This paper presents the analysis, modeling, simulation and practical studies of resonant inverters with a voltage limitation on the resonant capacitor. The power circuits obtained in this way are characterized by the fact that the power consumption does not depend on the load changes, but is a function of the operating frequency, the value of the resonant capacitor and the supply voltage—these are the so-called inverters with energy dosing. Analytical dependences, simulations and experimental results were determined, which described the behavior of the studied power electronic devices. The obtained expressions for the inverter current in the different stages of the converter operation were the basis for the creation of the engineering methodology for their design and prototyping.
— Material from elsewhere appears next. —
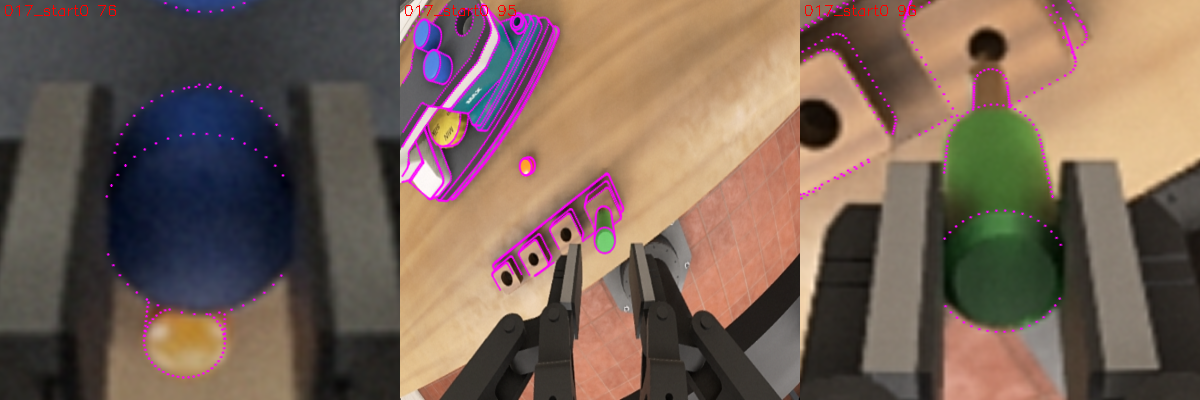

Based on the derived basic ratios and characteristics, the capabilities of these devices for self-adaptation to the needs and changes of the load were demonstrated. A comparison of the characteristics of classical resonant inverters and those with energy dosing was made, thus demonstrating their qualities and advantages. The presented results display the properties of this class of circuits and the challenges to their effective application to find the optimal solution for the implementation of charging stations for different specific needs. On the other hand, the limitations in the use of these circuits were that no power was consumed from the power supply during the whole period, the lack of limitation of the maximum current through the transistors and the need for sufficient time to dissipate energy in the resonant inductor when working with high-resistance and low-power loads.

Suggested Citation

  • Nikolay Madzharov & Nikolay Hinov, 2021. "High-Performance Power Converter for Charging Electric Vehicles," Energies, MDPI, vol. 14(24), pages 1-15, December.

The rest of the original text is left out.